By Sean Cockerham, McClatchy Washington Bureau (TNS)
WASHINGTON — The federal government forecasts that low oil prices will continue through the year as a result of the global petroleum glut.
Oil prices have plummeted by more than half since a high of $106 a barrel in June, giving motorists the gift of cheap gasoline but wreaking havoc on energy markets and states that rely on oil tax revenue. The U.S. Energy Information Administration forecast Tuesday that the situation is going to continue as producers in America and around the world keep pumping more oil despite the glut.
U.S. benchmark crude prices have plummeted to $45 a barrel. The federal forecasters expect little recovery, estimating an average $55 a barrel price this year.
The agency said Tuesday that it “expects global oil inventories to continue to build in 2015, keeping downward pressure on oil prices.”
The price forecast, released as part of the agency’s short-term energy report, expects a rise to an average of $71 a barrel in 2016 as drilling growth eventually slows in response to the low oil prices, especially in America, and petroleum demand increases in China and the United States. That’s still far lower than in the past few years, though, when prices around $100 a barrel started to seem normal.
Motorists are a big winner in the oil price crash.
Gasoline prices are averaging $2.18 a gallon nationally, according to the AAA motor club, more than $1 a gallon lower than this time last year.
The Energy Information Administration forecasts that gasoline prices are going to average $2.33 a gallon this year and $2.72 next year.
“With lower gasoline prices, the average U.S. household is expected to spend $750 less in motor fuel costs in 2015 than in 2014,” said Adam Sieminski, head of the agency.
A major question, though, is what the price crash will do to the renaissance in American drilling, which has skyrocketed through fracking for oil and gas within shale rock. Some oil companies have reduced spending, and producers are cutting the number of drilling rigs.
The federal forecasters believe the low prices will slow, but not stop, the growth in American oil production that has transformed global energy markets.

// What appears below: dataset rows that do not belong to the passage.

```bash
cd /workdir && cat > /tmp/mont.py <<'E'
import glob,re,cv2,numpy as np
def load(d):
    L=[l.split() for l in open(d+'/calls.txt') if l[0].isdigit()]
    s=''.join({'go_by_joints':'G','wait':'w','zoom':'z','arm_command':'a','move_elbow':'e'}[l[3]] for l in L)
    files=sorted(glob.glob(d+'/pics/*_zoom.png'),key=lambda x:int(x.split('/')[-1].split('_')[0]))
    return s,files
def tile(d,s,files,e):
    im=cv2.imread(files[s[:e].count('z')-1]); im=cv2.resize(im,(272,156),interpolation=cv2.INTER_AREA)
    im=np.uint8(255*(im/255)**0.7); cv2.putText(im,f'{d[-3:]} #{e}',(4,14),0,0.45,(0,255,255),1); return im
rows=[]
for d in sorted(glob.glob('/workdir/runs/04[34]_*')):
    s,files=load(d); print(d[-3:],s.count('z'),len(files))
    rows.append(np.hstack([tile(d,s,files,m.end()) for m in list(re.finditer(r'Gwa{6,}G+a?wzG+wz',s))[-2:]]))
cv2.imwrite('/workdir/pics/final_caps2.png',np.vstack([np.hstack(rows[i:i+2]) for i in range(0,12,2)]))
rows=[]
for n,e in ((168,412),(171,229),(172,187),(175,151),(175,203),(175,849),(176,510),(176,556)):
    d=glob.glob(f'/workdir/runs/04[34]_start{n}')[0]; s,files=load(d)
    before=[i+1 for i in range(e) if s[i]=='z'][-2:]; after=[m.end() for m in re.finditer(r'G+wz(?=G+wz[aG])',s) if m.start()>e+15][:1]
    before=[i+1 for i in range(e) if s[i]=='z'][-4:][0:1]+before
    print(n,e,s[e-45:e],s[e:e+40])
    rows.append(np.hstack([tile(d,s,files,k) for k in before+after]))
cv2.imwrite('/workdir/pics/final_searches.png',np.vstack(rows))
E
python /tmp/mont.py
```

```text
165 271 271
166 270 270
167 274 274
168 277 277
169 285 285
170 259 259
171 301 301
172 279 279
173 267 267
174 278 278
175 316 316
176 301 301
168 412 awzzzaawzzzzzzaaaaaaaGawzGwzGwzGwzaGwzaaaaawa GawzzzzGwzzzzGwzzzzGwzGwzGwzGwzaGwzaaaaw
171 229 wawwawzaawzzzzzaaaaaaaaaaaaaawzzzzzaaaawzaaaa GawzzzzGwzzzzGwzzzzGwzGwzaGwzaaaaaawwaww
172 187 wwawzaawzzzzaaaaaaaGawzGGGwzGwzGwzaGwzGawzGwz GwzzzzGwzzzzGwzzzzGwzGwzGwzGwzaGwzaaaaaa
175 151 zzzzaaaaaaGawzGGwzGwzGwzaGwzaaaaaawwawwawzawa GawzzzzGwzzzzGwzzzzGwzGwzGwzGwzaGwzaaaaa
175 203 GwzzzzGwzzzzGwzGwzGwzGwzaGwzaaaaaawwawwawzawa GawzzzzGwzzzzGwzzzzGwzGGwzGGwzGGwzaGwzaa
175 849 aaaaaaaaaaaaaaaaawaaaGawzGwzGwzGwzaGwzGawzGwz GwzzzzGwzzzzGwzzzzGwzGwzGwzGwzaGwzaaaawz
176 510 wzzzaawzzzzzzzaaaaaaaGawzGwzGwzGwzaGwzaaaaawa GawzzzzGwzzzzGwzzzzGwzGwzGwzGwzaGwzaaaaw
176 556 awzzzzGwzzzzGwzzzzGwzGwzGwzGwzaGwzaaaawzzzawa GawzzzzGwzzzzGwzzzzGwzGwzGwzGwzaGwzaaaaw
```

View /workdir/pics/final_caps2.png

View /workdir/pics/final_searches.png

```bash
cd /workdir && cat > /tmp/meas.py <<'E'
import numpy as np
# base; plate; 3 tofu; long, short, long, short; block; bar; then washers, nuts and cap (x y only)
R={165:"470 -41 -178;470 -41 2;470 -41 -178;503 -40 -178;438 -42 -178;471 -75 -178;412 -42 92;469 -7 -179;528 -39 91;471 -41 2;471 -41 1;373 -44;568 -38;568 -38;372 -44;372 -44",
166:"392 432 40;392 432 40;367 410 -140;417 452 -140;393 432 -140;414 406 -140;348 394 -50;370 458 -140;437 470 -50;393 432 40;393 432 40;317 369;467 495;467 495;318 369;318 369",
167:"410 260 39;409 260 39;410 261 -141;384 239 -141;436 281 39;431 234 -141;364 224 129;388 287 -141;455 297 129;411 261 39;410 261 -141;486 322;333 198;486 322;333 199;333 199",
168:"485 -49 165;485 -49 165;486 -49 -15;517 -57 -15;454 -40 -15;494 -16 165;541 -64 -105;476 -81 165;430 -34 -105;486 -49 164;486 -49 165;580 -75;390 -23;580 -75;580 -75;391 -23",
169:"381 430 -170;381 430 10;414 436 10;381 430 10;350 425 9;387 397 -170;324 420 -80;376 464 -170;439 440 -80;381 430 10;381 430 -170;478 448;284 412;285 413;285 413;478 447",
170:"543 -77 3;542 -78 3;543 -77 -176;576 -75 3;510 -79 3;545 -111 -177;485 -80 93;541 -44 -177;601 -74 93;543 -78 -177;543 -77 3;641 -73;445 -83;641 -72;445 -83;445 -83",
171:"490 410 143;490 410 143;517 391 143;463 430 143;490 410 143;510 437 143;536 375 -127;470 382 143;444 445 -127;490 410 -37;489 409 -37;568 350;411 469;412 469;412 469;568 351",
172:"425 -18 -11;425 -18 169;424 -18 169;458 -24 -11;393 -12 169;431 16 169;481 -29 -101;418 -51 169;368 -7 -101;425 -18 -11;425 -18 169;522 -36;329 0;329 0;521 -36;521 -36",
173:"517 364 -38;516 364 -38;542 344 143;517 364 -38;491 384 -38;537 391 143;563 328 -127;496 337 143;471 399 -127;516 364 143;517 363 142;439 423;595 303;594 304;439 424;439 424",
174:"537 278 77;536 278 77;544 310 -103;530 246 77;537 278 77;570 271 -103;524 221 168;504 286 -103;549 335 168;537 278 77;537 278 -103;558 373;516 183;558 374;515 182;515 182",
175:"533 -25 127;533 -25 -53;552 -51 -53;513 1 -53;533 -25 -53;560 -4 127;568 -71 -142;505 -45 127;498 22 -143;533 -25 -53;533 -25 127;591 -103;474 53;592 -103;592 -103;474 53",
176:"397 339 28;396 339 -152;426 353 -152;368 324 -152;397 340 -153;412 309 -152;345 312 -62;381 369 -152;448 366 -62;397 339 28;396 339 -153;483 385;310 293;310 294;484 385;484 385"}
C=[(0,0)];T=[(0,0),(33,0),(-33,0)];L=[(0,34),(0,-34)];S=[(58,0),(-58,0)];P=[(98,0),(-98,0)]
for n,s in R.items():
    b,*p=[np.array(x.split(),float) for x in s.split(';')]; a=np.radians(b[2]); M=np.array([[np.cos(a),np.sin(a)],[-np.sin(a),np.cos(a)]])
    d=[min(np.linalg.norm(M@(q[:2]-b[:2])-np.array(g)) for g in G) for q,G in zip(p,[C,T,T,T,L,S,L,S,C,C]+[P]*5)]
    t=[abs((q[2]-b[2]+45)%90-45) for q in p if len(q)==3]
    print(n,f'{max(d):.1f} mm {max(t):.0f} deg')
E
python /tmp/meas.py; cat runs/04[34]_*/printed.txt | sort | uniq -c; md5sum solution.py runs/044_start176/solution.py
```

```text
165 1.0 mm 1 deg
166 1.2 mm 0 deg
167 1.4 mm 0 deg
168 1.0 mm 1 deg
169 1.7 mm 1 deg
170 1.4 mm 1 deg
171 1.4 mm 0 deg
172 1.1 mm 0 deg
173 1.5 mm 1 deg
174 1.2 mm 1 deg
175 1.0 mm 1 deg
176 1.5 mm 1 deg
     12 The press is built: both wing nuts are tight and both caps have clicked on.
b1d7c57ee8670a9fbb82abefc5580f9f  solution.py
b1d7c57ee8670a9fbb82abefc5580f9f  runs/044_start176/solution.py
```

Major oil companies are expected to follow through on the investments they’ve made in highly productive areas like the Bakken in North Dakota and Eagle Ford in Texas, even as companies start “redirecting investment away from marginal exploration and research drilling.”
“We see an impact (on U.S.) production but we don’t see a massive downturn,” said Howard Gruenspecht, deputy administrator of the EIA.
The agency expects U.S. drilling activity to start declining in less profitable fields this year as prices average less than $50 a barrel, with production forecast to dip by 190,000 barrels a day through the late spring into summer, before oil prices begin to rebound.
As the prices start going up toward the end of the year, the nation’s “drilling activity is expected to increase again as companies take advantage of lower costs for both leasing acreage and drilling services, causing production to resume rising,” the EIA said in its report.
The agency expects U.S. oil production to average 9.3 million barrels a day this year, up from the 8.7 million barrels a day in 2014.
The EIA forecasts U.S. production to reach 9.5 million barrels a day in 2016, the nation’s second highest output since record drilling in 1970.
The agency warned, though, that its forecasts could be wrong.
“The recent declines in oil prices and associated increase in oil price volatility continue to contribute to a particularly uncertain forecasting environment,” the agency said.